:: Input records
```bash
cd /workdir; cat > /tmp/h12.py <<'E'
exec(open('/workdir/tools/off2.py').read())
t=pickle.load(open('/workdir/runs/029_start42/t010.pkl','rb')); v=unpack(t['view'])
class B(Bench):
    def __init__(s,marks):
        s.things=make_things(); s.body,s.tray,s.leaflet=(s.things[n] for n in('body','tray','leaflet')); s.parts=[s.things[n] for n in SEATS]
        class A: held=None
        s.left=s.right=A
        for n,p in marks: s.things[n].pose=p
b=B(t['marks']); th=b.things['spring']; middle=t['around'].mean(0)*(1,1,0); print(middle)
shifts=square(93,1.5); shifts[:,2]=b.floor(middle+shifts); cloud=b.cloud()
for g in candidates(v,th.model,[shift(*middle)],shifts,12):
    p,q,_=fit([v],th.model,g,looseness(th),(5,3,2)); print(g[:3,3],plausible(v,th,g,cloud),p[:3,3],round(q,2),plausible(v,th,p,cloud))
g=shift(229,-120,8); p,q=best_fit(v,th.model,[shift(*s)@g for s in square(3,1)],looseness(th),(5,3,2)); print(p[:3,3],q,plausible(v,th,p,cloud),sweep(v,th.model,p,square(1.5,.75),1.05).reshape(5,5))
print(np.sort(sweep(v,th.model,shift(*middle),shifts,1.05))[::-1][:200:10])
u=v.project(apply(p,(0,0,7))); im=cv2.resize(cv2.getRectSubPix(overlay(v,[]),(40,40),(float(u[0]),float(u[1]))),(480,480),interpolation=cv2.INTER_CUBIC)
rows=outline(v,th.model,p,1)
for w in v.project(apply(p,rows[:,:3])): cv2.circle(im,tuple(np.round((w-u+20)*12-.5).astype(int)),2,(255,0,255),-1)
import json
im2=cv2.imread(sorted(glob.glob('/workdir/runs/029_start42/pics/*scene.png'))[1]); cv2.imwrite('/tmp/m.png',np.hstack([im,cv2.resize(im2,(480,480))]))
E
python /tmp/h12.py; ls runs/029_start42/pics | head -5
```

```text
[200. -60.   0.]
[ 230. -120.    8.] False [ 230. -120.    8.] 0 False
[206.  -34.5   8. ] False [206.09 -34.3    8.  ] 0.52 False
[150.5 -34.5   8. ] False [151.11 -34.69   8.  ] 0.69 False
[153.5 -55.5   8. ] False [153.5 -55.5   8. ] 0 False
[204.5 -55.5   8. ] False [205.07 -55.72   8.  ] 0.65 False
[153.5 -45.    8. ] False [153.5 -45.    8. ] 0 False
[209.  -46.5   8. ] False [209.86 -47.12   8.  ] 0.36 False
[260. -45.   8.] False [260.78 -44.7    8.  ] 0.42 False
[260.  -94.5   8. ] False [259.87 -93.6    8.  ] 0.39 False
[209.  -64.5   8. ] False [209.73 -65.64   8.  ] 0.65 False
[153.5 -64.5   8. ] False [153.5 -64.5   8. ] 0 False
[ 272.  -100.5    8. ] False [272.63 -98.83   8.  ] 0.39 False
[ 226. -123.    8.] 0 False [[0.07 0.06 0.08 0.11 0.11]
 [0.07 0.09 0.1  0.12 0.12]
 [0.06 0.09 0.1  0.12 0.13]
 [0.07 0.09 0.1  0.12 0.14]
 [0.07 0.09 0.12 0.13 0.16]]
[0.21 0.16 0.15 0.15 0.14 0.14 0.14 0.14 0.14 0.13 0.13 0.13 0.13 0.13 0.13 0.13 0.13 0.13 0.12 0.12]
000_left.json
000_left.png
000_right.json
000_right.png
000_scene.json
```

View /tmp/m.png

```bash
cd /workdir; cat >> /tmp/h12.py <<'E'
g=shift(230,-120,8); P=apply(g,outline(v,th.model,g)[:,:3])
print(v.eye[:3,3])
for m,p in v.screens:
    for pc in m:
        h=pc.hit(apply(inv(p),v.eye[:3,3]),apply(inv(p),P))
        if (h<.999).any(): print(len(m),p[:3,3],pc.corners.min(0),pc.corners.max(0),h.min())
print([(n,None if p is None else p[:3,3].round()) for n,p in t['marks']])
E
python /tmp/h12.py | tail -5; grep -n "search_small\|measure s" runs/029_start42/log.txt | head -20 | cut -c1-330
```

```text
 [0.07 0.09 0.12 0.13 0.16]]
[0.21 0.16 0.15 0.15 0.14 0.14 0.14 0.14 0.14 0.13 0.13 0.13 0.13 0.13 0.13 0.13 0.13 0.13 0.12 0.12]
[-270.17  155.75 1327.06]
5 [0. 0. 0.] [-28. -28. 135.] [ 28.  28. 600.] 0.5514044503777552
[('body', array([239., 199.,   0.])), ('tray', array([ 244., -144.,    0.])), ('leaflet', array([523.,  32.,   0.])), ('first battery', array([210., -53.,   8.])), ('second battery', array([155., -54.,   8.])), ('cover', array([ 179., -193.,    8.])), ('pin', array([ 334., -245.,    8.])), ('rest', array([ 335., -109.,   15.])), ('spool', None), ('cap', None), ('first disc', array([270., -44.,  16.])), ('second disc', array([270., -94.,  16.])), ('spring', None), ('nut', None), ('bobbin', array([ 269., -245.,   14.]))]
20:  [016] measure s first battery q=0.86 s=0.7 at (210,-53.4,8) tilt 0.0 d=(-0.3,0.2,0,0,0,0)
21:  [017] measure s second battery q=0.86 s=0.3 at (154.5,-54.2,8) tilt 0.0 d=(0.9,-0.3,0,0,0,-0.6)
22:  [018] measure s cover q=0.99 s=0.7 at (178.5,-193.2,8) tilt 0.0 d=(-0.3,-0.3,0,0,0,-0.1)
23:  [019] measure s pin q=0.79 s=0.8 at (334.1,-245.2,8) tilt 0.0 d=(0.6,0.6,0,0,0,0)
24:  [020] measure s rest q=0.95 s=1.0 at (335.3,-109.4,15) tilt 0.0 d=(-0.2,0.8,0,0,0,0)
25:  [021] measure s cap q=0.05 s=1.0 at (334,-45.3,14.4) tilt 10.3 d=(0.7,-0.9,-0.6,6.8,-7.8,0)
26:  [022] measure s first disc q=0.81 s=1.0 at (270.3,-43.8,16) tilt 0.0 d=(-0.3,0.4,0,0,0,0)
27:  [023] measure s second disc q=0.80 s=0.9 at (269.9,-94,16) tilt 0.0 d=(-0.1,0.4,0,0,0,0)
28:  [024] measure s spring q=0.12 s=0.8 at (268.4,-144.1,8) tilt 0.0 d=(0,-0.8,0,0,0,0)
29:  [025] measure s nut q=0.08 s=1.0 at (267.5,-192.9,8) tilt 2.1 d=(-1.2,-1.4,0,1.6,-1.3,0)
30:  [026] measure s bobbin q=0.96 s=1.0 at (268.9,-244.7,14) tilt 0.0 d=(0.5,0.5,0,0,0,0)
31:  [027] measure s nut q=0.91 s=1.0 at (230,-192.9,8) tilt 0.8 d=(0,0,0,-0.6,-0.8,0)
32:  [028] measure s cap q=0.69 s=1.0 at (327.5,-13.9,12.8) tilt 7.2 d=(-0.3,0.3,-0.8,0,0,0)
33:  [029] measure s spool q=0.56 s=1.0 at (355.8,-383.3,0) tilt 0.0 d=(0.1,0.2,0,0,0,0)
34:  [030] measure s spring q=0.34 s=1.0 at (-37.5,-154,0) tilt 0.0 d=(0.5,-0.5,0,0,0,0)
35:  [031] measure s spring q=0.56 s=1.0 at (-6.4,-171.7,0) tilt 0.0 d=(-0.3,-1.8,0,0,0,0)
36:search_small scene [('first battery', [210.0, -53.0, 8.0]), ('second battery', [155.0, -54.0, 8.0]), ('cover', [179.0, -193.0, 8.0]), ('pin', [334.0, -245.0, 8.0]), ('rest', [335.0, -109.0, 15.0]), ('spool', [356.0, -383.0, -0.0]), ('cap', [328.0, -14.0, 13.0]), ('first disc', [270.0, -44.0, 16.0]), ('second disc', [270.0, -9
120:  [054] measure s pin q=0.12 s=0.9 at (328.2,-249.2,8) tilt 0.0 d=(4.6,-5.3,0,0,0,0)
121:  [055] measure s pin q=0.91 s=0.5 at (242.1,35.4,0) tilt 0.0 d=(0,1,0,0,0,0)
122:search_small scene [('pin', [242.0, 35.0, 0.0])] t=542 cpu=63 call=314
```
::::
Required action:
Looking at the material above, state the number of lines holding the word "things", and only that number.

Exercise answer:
3